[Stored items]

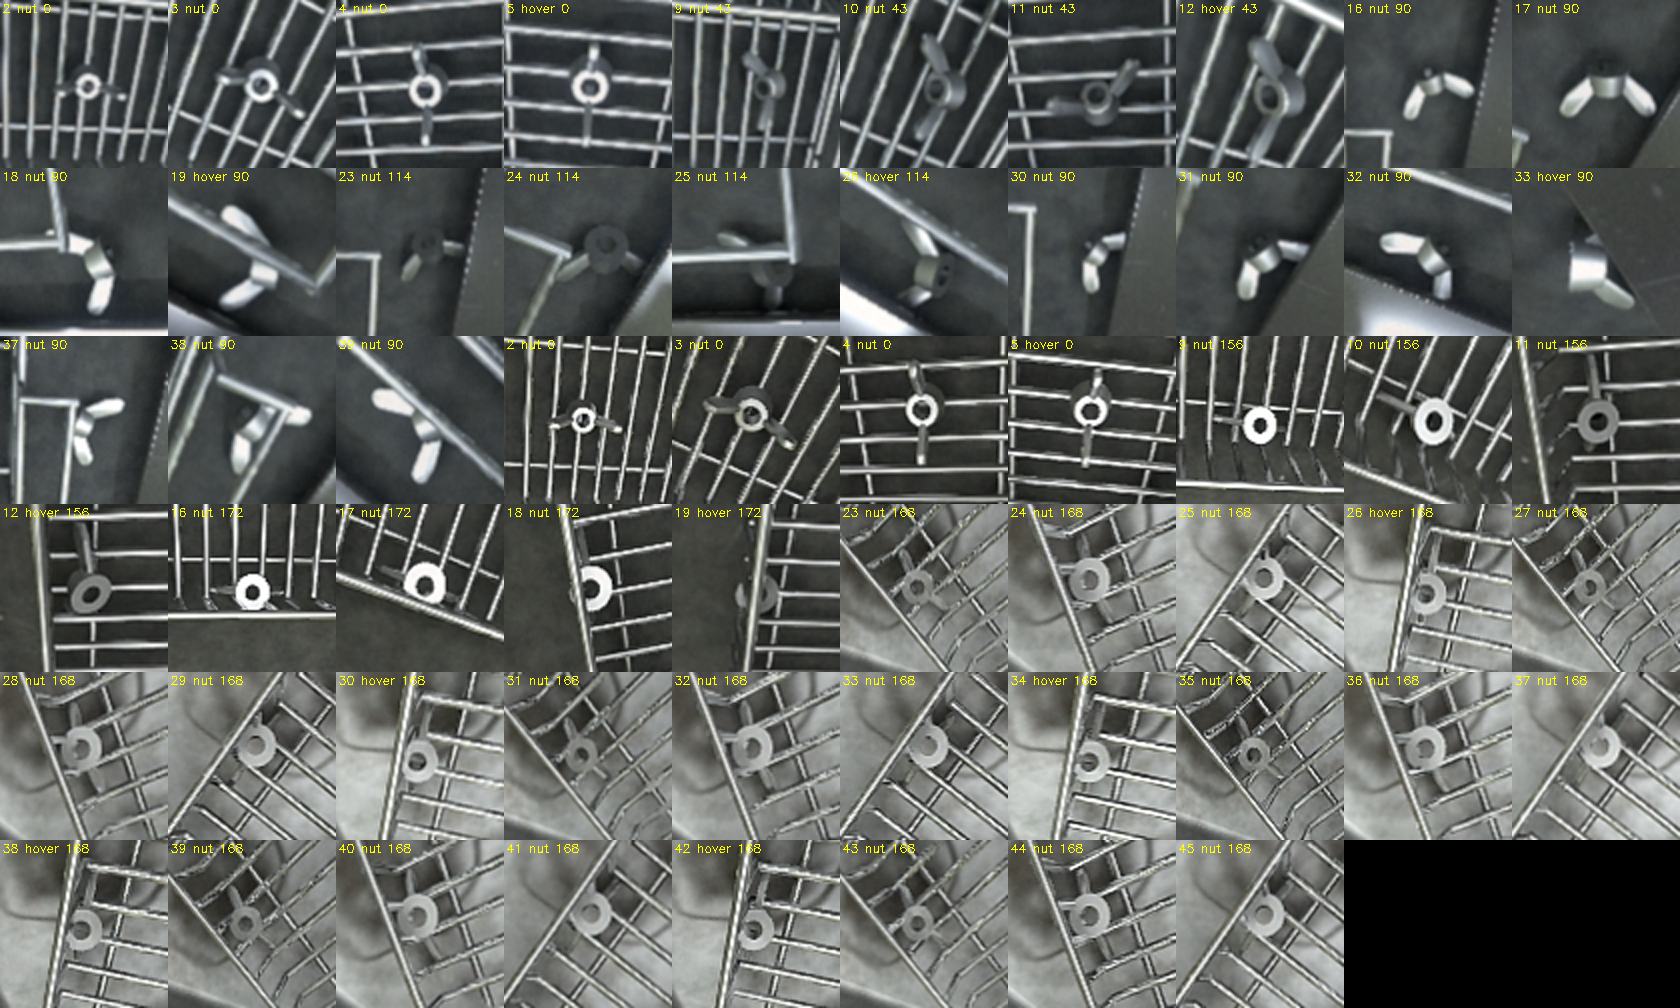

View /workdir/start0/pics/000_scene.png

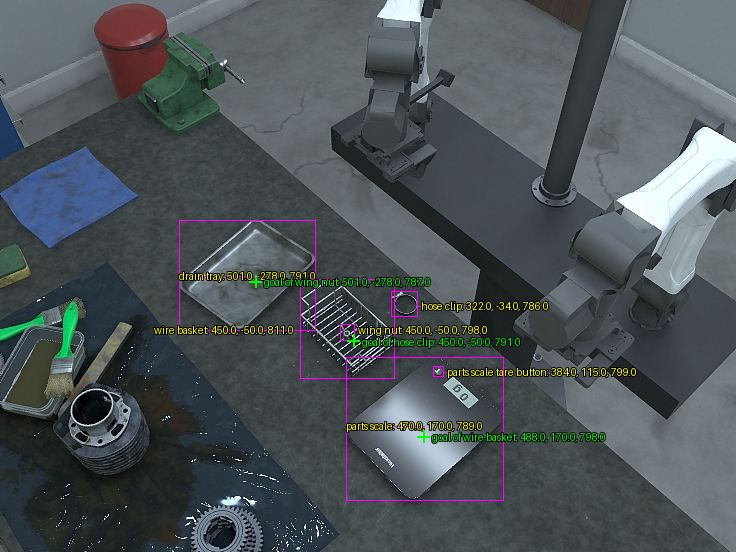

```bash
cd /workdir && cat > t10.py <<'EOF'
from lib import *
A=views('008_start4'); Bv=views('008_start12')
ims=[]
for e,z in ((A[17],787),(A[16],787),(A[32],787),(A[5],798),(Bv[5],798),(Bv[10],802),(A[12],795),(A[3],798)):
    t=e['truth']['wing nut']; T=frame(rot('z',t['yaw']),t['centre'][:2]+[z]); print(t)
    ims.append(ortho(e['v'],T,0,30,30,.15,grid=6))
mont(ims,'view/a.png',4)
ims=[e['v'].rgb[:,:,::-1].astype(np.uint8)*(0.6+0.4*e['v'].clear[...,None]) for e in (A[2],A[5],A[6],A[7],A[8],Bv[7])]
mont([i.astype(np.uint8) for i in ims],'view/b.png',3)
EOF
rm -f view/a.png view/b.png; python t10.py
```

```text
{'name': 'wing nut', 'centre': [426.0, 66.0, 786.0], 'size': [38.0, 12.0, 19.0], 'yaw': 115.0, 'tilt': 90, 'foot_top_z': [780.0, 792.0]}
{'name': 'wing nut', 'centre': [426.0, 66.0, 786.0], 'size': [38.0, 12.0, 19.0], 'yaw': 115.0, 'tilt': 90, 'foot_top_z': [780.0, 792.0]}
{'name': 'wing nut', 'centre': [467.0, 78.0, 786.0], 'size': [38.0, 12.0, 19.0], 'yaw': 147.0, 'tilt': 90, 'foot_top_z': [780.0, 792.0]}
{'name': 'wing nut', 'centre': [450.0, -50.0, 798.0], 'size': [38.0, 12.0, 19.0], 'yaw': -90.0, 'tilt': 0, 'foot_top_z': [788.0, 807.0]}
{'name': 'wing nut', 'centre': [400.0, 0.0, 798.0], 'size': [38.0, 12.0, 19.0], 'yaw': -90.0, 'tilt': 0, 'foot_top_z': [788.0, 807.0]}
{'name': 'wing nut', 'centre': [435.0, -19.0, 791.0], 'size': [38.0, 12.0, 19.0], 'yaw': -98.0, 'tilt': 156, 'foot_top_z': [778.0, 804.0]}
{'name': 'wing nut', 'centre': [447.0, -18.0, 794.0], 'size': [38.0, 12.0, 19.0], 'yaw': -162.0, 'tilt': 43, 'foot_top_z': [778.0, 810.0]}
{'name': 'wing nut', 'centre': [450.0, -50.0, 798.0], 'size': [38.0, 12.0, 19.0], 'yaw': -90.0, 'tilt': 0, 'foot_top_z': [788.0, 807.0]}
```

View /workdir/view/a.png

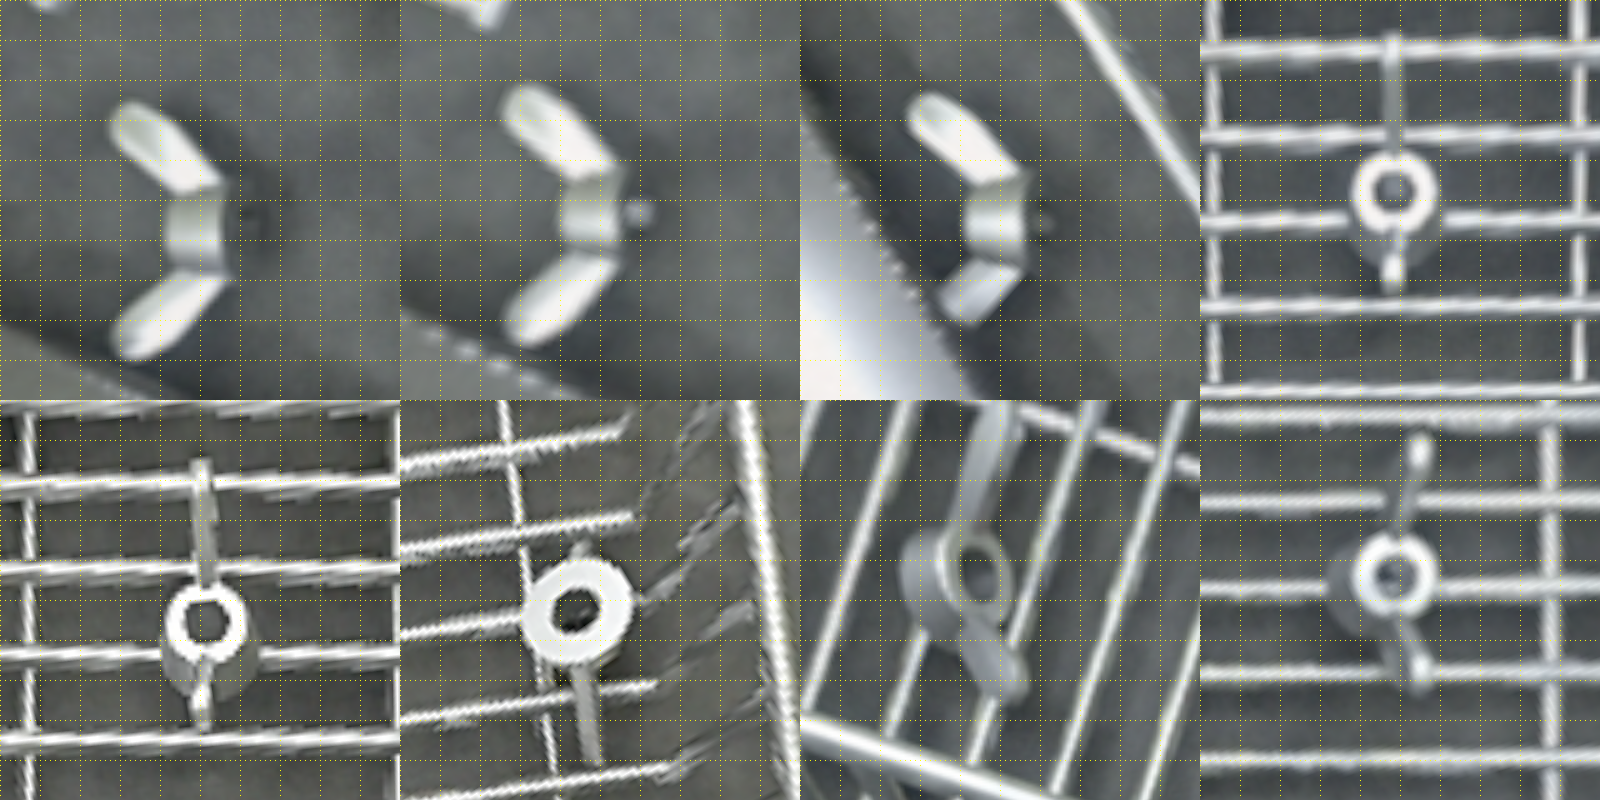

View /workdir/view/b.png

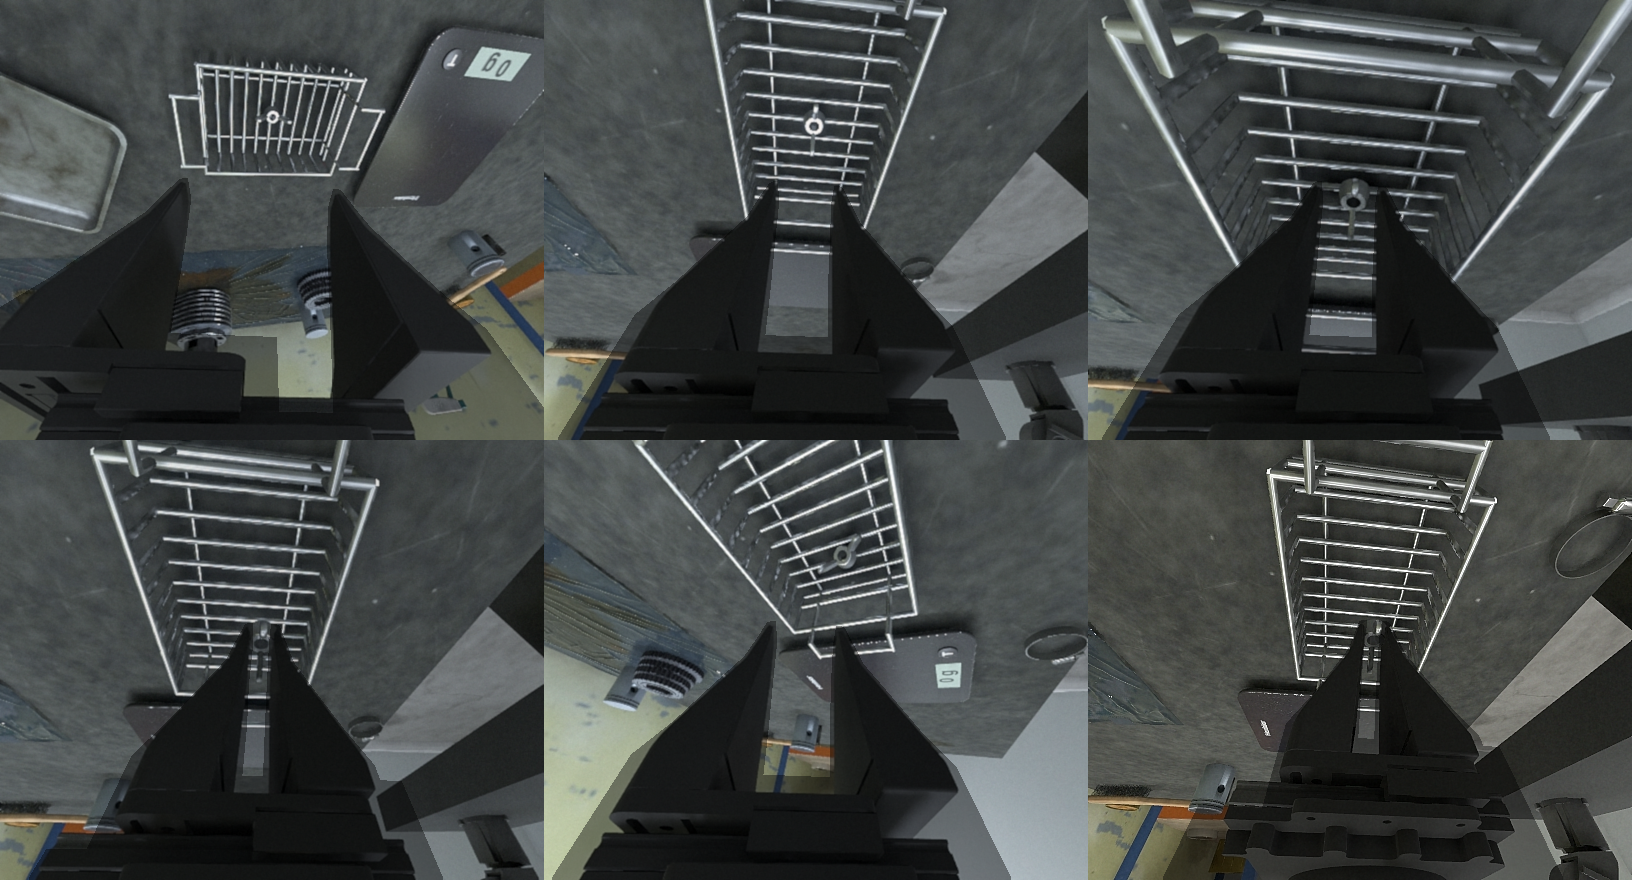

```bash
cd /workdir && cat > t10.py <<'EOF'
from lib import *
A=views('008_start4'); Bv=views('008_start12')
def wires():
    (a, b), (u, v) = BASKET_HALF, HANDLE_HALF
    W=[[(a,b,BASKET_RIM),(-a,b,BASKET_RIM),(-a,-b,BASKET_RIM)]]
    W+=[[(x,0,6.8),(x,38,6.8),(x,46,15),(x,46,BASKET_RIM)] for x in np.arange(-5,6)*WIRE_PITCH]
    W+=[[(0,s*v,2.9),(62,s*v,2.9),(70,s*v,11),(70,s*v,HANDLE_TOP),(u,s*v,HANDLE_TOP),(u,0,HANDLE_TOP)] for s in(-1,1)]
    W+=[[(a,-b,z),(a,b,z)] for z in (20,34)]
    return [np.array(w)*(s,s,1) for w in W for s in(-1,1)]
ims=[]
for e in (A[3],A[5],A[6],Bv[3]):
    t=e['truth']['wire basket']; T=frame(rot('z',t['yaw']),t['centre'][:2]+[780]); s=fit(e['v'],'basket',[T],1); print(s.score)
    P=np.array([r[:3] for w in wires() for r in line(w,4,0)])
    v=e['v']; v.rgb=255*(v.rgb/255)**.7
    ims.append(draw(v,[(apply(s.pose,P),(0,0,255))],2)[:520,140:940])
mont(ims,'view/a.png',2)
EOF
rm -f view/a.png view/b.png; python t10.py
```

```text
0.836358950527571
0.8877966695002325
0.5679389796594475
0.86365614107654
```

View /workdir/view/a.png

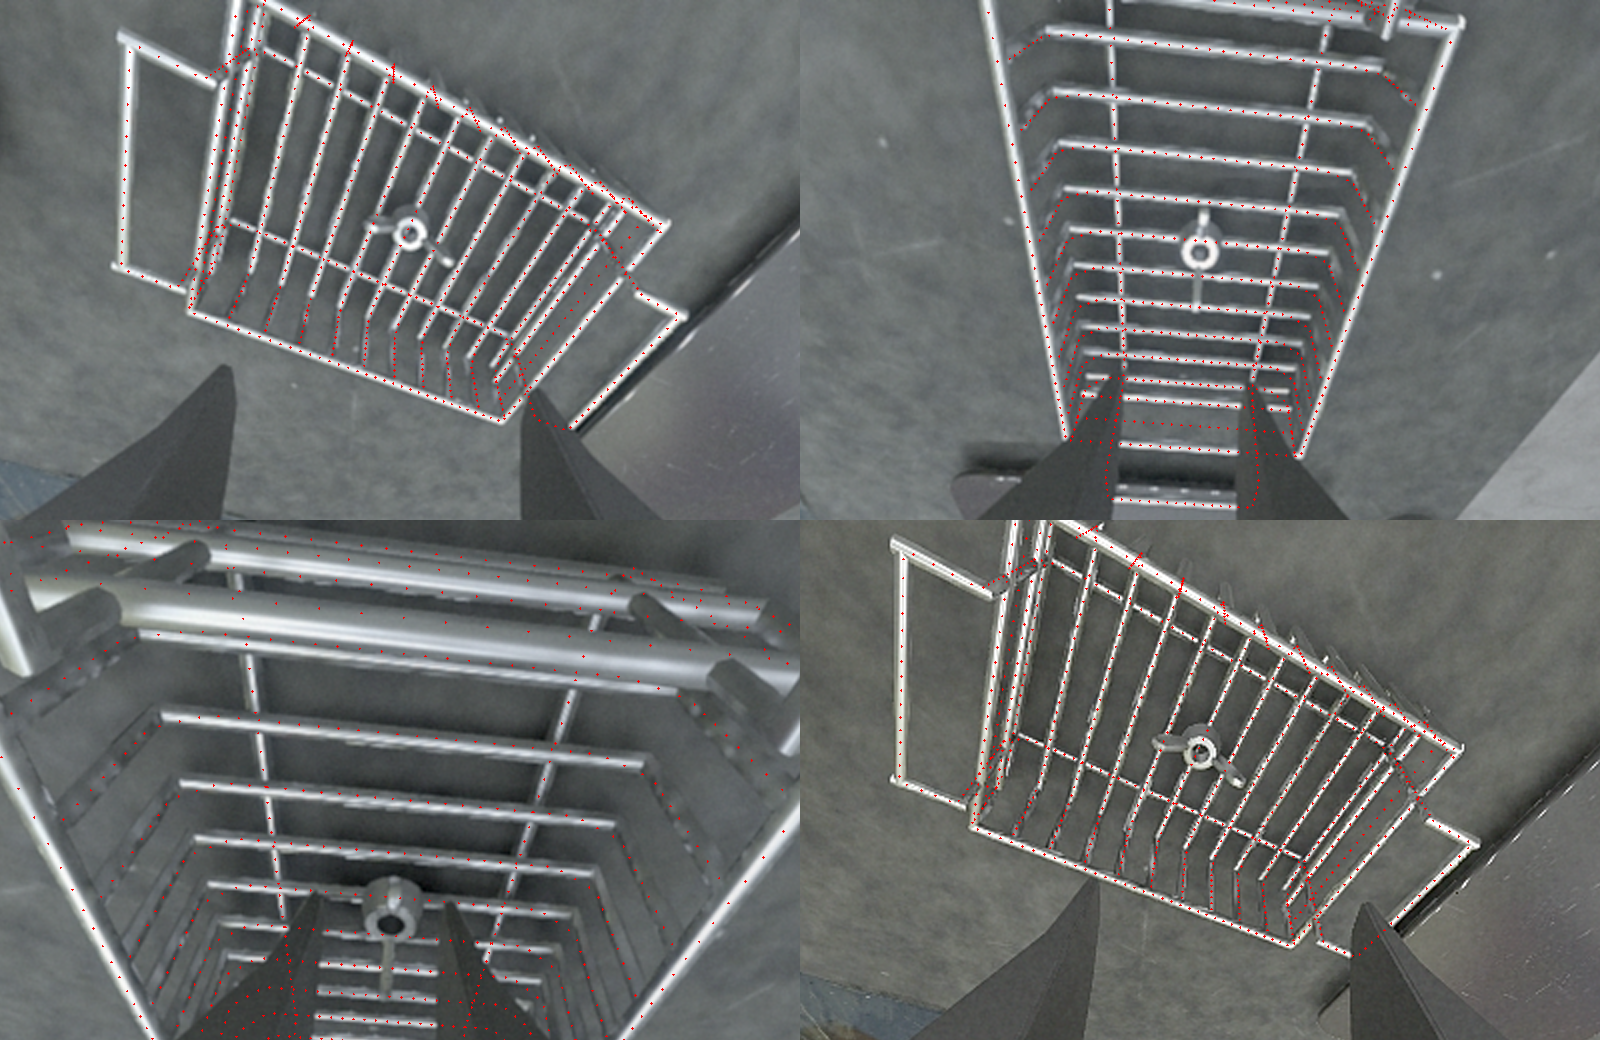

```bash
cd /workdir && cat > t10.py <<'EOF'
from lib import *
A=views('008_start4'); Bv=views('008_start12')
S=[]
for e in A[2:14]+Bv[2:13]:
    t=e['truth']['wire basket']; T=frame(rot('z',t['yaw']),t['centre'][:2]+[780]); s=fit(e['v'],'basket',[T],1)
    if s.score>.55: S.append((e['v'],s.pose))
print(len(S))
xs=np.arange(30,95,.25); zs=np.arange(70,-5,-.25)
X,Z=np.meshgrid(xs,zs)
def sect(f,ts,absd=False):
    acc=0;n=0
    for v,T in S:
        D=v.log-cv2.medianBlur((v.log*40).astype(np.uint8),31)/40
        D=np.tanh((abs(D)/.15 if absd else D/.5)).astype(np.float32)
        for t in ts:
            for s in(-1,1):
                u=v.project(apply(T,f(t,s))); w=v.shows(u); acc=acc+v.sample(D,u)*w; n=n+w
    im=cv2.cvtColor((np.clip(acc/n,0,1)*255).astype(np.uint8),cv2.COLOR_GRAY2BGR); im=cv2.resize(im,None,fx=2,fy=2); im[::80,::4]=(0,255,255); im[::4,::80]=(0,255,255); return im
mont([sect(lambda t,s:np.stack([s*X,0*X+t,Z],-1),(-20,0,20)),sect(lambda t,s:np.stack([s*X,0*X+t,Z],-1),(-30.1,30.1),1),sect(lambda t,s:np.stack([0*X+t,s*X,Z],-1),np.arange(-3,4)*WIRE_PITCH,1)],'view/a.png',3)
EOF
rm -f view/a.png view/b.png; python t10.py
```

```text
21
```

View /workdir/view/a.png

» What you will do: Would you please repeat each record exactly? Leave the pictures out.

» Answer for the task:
View /workdir/start0/pics/000_scene.png


```bash
cd /workdir && cat > t10.py <<'EOF'
from lib import *
A=views('008_start4'); Bv=views('008_start12')
ims=[]
for e,z in ((A[17],787),(A[16],787),(A[32],787),(A[5],798),(Bv[5],798),(Bv[10],802),(A[12],795),(A[3],798)):
    t=e['truth']['wing nut']; T=frame(rot('z',t['yaw']),t['centre'][:2]+[z]); print(t)
    ims.append(ortho(e['v'],T,0,30,30,.15,grid=6))
mont(ims,'view/a.png',4)
ims=[e['v'].rgb[:,:,::-1].astype(np.uint8)*(0.6+0.4*e['v'].clear[...,None]) for e in (A[2],A[5],A[6],A[7],A[8],Bv[7])]
mont([i.astype(np.uint8) for i in ims],'view/b.png',3)
EOF
rm -f view/a.png view/b.png; python t10.py
```

```text
{'name': 'wing nut', 'centre': [426.0, 66.0, 786.0], 'size': [38.0, 12.0, 19.0], 'yaw': 115.0, 'tilt': 90, 'foot_top_z': [780.0, 792.0]}
{'name': 'wing nut', 'centre': [426.0, 66.0, 786.0], 'size': [38.0, 12.0, 19.0], 'yaw': 115.0, 'tilt': 90, 'foot_top_z': [780.0, 792.0]}
{'name': 'wing nut', 'centre': [467.0, 78.0, 786.0], 'size': [38.0, 12.0, 19.0], 'yaw': 147.0, 'tilt': 90, 'foot_top_z': [780.0, 792.0]}
{'name': 'wing nut', 'centre': [450.0, -50.0, 798.0], 'size': [38.0, 12.0, 19.0], 'yaw': -90.0, 'tilt': 0, 'foot_top_z': [788.0, 807.0]}
{'name': 'wing nut', 'centre': [400.0, 0.0, 798.0], 'size': [38.0, 12.0, 19.0], 'yaw': -90.0, 'tilt': 0, 'foot_top_z': [788.0, 807.0]}
{'name': 'wing nut', 'centre': [435.0, -19.0, 791.0], 'size': [38.0, 12.0, 19.0], 'yaw': -98.0, 'tilt': 156, 'foot_top_z': [778.0, 804.0]}
{'name': 'wing nut', 'centre': [447.0, -18.0, 794.0], 'size': [38.0, 12.0, 19.0], 'yaw': -162.0, 'tilt': 43, 'foot_top_z': [778.0, 810.0]}
{'name': 'wing nut', 'centre': [450.0, -50.0, 798.0], 'size': [38.0, 12.0, 19.0], 'yaw': -90.0, 'tilt': 0, 'foot_top_z': [788.0, 807.0]}
```

View /workdir/view/a.png


View /workdir/view/b.png


```bash
cd /workdir && cat > t10.py <<'EOF'
from lib import *
A=views('008_start4'); Bv=views('008_start12')
def wires():
    (a, b), (u, v) = BASKET_HALF, HANDLE_HALF
    W=[[(a,b,BASKET_RIM),(-a,b,BASKET_RIM),(-a,-b,BASKET_RIM)]]
    W+=[[(x,0,6.8),(x,38,6.8),(x,46,15),(x,46,BASKET_RIM)] for x in np.arange(-5,6)*WIRE_PITCH]
    W+=[[(0,s*v,2.9),(62,s*v,2.9),(70,s*v,11),(70,s*v,HANDLE_TOP),(u,s*v,HANDLE_TOP),(u,0,HANDLE_TOP)] for s in(-1,1)]
    W+=[[(a,-b,z),(a,b,z)] for z in (20,34)]
    return [np.array(w)*(s,s,1) for w in W for s in(-1,1)]
ims=[]
for e in (A[3],A[5],A[6],Bv[3]):
    t=e['truth']['wire basket']; T=frame(rot('z',t['yaw']),t['centre'][:2]+[780]); s=fit(e['v'],'basket',[T],1); print(s.score)
    P=np.array([r[:3] for w in wires() for r in line(w,4,0)])
    v=e['v']; v.rgb=255*(v.rgb/255)**.7
    ims.append(draw(v,[(apply(s.pose,P),(0,0,255))],2)[:520,140:940])
mont(ims,'view/a.png',2)
EOF
rm -f view/a.png view/b.png; python t10.py
```

```text
0.836358950527571
0.8877966695002325
0.5679389796594475
0.86365614107654
```

View /workdir/view/a.png


```bash
cd /workdir && cat > t10.py <<'EOF'
from lib import *
A=views('008_start4'); Bv=views('008_start12')
S=[]
for e in A[2:14]+Bv[2:13]:
    t=e['truth']['wire basket']; T=frame(rot('z',t['yaw']),t['centre'][:2]+[780]); s=fit(e['v'],'basket',[T],1)
    if s.score>.55: S.append((e['v'],s.pose))
print(len(S))
xs=np.arange(30,95,.25); zs=np.arange(70,-5,-.25)
X,Z=np.meshgrid(xs,zs)
def sect(f,ts,absd=False):
    acc=0;n=0
    for v,T in S:
        D=v.log-cv2.medianBlur((v.log*40).astype(np.uint8),31)/40
        D=np.tanh((abs(D)/.15 if absd else D/.5)).astype(np.float32)
        for t in ts:
            for s in(-1,1):
                u=v.project(apply(T,f(t,s))); w=v.shows(u); acc=acc+v.sample(D,u)*w; n=n+w
    im=cv2.cvtColor((np.clip(acc/n,0,1)*255).astype(np.uint8),cv2.COLOR_GRAY2BGR); im=cv2.resize(im,None,fx=2,fy=2); im[::80,::4]=(0,255,255); im[::4,::80]=(0,255,255); return im
mont([sect(lambda t,s:np.stack([s*X,0*X+t,Z],-1),(-20,0,20)),sect(lambda t,s:np.stack([s*X,0*X+t,Z],-1),(-30.1,30.1),1),sect(lambda t,s:np.stack([0*X+t,s*X,Z],-1),np.arange(-3,4)*WIRE_PITCH,1)],'view/a.png',3)
EOF
rm -f view/a.png view/b.png; python t10.py
```

```text
21
```

View /workdir/view/a.png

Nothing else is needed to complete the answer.